Speaking for myself here, I don’t really make money by building commodity 
items.  

Switches are so low cost, integrating it into the system would be preferable 
than spinning one from the ground up.  Not only do you have a chip set that is 
arguably somewhat obsolete as soon as it is released but then you have a whole 
layer of software to support.  

A switch would certainly be easier in both respects since it is pretty much a 
canned solution from the ap note on up, but unless it makes me a bunch of 
money, I know my time is better spent trying to come up with novel solutions 
that do not currently exist.  

From: Forrest Christian (List Account) 
Sent: Friday, February 2, 2018 4:54 AM
To: af 
Subject: Re: [AFMUG] [WISPA Members] 450m power

I have a preference for a switch that works. 

My challenge has always been to find a chipset I trust which is fairly easy to 
integrate, is obtainable, and is available in industrial temperature range.   
Over the years I've looked at numerous chipsets and have never found any that I 
would feel comfortable to provide to my customers.  
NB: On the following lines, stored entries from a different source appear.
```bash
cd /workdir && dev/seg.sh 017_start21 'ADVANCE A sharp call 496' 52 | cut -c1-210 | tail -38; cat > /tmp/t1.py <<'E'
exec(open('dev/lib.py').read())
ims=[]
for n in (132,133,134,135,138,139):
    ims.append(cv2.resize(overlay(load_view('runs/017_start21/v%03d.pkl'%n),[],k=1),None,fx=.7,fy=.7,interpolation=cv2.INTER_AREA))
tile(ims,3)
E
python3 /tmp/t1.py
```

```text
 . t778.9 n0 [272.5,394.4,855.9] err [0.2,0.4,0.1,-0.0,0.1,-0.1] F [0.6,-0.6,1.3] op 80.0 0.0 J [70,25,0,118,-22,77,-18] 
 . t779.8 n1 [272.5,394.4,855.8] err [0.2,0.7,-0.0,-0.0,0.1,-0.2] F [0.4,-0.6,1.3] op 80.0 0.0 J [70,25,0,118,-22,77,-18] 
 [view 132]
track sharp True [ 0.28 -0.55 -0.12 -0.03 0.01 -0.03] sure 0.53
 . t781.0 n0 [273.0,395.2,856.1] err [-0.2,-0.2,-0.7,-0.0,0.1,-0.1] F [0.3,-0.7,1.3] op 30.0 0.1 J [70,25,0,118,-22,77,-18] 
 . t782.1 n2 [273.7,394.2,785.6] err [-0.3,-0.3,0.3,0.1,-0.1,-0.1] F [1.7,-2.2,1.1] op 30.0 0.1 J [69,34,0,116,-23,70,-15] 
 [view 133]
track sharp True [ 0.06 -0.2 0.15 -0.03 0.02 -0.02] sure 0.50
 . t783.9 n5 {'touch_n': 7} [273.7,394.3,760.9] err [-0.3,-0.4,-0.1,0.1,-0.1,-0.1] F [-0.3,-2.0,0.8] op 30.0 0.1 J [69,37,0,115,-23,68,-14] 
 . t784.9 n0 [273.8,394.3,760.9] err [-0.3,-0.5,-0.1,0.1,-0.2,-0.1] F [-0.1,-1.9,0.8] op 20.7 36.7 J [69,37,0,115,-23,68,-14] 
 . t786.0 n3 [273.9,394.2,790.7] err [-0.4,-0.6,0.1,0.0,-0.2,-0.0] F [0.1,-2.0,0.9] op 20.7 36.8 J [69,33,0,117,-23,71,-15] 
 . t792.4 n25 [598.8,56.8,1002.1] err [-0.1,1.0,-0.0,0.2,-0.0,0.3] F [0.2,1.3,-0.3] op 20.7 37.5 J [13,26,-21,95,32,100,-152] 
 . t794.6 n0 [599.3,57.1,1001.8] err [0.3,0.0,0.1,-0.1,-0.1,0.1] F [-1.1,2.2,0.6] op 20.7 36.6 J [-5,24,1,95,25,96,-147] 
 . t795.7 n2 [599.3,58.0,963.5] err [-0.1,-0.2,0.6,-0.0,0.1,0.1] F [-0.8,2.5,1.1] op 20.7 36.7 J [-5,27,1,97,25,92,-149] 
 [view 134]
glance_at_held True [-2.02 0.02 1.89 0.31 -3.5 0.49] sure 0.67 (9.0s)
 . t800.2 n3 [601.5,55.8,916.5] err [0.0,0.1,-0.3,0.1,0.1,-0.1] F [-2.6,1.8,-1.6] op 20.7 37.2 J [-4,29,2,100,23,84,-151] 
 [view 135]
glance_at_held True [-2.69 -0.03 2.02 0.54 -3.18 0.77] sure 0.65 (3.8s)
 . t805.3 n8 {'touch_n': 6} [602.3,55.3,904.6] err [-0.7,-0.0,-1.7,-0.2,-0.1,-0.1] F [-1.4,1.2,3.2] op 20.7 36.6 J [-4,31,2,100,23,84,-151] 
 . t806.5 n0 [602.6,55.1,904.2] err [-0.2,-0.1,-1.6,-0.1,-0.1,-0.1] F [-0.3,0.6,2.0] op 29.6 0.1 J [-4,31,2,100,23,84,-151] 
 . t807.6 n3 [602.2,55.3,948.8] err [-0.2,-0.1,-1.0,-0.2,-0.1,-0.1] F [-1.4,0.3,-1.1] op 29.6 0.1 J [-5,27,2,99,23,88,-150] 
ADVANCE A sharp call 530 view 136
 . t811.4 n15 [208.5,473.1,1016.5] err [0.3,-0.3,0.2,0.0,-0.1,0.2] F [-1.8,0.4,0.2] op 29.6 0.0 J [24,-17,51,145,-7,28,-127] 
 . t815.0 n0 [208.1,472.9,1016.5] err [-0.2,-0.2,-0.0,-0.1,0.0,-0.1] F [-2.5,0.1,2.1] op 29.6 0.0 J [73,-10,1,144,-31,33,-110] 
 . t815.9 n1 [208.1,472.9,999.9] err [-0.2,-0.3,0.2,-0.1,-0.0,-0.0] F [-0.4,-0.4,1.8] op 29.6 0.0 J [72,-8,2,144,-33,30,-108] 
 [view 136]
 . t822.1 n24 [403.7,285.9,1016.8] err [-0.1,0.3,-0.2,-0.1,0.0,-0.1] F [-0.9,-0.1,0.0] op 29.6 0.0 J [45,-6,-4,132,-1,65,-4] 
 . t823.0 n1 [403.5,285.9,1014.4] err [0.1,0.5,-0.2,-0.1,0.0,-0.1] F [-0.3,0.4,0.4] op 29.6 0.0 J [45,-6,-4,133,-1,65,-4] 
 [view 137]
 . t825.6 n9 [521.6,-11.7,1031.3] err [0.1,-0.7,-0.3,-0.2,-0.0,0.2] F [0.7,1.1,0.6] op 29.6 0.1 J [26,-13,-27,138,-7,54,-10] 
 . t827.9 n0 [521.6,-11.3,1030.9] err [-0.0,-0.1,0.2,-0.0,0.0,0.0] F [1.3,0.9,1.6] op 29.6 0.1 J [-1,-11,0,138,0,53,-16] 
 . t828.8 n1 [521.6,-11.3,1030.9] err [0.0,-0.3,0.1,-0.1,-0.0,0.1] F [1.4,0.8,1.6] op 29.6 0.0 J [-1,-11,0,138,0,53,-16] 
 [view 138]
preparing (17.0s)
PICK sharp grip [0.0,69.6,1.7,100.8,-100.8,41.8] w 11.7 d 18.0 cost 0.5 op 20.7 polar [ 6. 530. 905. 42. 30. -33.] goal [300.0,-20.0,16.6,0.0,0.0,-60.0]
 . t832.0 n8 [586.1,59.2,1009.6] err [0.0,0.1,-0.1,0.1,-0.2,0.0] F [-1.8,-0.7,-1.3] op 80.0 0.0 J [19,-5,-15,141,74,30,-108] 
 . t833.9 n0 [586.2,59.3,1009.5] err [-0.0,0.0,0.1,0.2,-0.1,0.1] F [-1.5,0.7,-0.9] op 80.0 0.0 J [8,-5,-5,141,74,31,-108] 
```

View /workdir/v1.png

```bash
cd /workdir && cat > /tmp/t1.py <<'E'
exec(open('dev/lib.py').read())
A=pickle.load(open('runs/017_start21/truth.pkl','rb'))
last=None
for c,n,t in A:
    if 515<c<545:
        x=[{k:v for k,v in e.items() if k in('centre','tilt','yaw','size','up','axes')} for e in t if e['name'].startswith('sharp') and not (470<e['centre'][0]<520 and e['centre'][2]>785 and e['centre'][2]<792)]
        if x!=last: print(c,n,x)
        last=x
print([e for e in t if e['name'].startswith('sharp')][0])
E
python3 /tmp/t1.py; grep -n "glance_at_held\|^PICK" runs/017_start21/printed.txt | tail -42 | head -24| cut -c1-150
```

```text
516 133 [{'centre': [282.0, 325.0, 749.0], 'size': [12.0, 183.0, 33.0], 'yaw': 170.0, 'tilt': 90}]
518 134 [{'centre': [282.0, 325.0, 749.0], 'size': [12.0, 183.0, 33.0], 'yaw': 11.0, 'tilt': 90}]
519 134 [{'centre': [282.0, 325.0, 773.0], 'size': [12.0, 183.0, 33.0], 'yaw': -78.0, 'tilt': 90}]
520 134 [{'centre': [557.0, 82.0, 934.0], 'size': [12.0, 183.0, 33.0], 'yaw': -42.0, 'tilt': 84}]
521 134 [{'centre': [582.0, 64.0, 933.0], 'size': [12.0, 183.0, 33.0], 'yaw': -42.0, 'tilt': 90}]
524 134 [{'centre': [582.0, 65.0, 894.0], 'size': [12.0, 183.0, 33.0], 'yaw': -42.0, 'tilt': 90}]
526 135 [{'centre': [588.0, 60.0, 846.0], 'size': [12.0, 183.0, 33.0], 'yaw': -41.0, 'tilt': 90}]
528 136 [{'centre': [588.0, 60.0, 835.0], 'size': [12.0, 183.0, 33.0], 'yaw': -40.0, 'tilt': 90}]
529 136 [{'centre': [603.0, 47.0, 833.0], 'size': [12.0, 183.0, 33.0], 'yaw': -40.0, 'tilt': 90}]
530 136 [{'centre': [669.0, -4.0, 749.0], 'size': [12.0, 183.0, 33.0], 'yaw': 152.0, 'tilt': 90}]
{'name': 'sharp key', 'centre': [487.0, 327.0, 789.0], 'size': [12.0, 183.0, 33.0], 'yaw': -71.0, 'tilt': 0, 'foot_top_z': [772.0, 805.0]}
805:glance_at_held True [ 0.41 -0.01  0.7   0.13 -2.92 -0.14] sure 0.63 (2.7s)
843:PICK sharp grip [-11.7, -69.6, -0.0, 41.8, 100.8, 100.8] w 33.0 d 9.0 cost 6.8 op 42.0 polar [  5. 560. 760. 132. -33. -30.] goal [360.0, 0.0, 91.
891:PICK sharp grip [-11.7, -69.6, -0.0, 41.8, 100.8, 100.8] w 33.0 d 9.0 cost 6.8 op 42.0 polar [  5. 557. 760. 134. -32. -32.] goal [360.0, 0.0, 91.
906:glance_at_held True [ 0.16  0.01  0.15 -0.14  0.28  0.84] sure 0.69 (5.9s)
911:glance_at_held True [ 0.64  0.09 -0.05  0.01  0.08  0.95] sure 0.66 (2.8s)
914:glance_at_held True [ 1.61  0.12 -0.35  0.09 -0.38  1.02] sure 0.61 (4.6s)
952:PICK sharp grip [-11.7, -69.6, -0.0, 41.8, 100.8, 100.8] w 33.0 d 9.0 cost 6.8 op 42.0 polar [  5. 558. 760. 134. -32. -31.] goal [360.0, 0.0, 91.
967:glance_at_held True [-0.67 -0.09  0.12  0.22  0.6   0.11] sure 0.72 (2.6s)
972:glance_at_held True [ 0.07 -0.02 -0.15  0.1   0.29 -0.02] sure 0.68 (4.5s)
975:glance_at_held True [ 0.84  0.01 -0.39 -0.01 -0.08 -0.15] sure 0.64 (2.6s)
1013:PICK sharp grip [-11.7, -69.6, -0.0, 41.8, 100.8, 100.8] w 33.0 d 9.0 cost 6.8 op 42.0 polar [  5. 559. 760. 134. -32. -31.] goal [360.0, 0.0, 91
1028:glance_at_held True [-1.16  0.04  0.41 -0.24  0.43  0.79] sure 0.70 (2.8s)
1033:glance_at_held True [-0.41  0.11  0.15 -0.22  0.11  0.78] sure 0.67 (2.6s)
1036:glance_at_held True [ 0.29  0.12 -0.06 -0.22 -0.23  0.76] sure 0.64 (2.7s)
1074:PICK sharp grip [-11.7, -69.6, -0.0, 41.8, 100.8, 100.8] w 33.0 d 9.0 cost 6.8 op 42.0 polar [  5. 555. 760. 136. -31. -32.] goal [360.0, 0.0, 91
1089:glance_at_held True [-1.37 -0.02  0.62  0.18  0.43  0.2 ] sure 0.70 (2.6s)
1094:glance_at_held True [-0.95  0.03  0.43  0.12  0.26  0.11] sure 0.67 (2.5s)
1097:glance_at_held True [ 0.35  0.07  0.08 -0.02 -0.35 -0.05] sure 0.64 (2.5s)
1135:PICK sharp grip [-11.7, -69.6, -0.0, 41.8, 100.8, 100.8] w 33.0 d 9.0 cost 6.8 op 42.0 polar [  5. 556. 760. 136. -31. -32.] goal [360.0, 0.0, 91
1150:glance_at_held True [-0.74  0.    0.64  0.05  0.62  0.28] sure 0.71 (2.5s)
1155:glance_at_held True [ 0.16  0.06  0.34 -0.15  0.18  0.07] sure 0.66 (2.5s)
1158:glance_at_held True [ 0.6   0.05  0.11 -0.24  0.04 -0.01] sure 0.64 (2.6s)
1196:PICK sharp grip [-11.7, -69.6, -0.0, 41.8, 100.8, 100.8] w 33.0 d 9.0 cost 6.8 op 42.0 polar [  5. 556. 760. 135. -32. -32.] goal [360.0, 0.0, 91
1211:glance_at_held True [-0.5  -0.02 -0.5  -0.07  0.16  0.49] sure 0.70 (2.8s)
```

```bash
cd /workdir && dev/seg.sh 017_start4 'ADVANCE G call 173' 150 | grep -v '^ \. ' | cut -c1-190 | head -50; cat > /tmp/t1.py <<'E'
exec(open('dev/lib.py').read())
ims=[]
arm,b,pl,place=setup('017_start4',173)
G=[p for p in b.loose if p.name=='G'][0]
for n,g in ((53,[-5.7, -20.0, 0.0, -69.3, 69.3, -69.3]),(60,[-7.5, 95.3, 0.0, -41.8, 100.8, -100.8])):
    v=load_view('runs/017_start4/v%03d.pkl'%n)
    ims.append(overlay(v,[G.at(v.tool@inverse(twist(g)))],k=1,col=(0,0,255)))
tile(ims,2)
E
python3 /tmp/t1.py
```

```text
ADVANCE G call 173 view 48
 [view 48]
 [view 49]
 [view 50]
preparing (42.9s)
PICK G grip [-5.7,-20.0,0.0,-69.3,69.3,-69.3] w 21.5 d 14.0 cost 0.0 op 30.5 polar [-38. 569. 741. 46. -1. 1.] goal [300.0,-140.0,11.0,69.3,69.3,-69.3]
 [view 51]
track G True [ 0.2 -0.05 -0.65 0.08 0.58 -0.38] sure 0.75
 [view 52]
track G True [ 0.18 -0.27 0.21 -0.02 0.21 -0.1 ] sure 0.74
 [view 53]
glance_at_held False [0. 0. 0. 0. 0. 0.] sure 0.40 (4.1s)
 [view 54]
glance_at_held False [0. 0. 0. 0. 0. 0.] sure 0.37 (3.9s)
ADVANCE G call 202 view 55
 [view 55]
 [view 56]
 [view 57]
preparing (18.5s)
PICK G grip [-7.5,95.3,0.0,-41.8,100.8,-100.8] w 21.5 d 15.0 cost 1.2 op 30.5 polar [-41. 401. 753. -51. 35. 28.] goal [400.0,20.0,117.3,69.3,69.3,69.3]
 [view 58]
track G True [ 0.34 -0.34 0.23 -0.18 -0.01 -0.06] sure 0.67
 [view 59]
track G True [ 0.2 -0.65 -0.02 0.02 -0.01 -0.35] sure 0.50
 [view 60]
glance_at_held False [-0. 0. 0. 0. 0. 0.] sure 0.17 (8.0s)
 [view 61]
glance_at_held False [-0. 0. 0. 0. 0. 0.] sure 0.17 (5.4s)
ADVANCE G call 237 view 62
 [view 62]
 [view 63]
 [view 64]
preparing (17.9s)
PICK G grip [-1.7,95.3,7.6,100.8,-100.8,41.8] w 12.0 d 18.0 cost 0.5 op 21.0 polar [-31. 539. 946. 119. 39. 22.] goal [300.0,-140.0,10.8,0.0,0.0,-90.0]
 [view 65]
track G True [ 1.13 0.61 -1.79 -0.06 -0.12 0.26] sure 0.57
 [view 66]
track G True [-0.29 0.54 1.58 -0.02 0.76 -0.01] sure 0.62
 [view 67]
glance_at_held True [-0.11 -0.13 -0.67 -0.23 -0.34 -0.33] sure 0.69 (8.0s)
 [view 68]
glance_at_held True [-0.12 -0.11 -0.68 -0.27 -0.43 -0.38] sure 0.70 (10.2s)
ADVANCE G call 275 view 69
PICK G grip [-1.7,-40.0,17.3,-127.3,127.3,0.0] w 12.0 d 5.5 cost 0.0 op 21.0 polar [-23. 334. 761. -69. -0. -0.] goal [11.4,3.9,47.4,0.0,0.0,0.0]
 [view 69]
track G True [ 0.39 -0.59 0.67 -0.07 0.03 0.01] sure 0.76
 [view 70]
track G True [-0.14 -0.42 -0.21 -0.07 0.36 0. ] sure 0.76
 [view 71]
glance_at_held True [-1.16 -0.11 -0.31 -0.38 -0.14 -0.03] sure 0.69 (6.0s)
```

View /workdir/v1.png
The industrial temperature range issue was probably the biggest one since the 
vast majority of chipsets are only available in commercial range and I refuse 
to ship a product which contains chipset only rated down to freezing (there's a 
reason why we've never had any temperature related failures that we can 
recall).   Of the remaining chipsets, many of the manufacturers only sell to 
large-volume consumers.  They have no interest in doing business with an 
organization which doesn't do a million units of a product.

Well the never part was true until recently.   A trusted vendor of mine 
recently released a switch chipset with 5 Gigabit copper ports, 1 GBIC port, 
and 1 management port, and which seems to be able to be integrated well.   I 
need to spend some time with the eval board which is sitting here, but other 
things have taken priority.   

Over the last couple of months, we've pretty much finished all of the pending 
projects, and so I'm working on figuring out which of the partially started 
projects around here I need to pick up and run with.   There are some which are 
minimal work which will likely get done soon (i.e. producing medusa-compatible 
cambium sync products in various other form factors, and finishing a couple of 
i/o board which are basically done).

Of the rest, part of what I'm going to be listening to at WISPAMERICA is what 
people are needing.  I really don't want to build things people don't want, so 
I'm going to be listening as to what people are looking for.   I've got lots of 
ideas, just not sure how many of them are really of interest.




On Fri, Feb 2, 2018 at 12:52 AM, TJ Trout <t...@voltbb.com> wrote:

  Forrest, 

  It would be awesome if you could ever develop products with switches inside, 
I know you have a (Cisco?) preference but other's dont.

  I would have purchased lots. I hate that I have to use a separate switch so 
we moved away from packetflux for new deployments.

  TJ

  On Thu, Feb 1, 2018 at 11:48 AM, Forrest Christian (List Account) 
<li...@packetflux.com> wrote:

    I'm assuming you mean includes switch+poe.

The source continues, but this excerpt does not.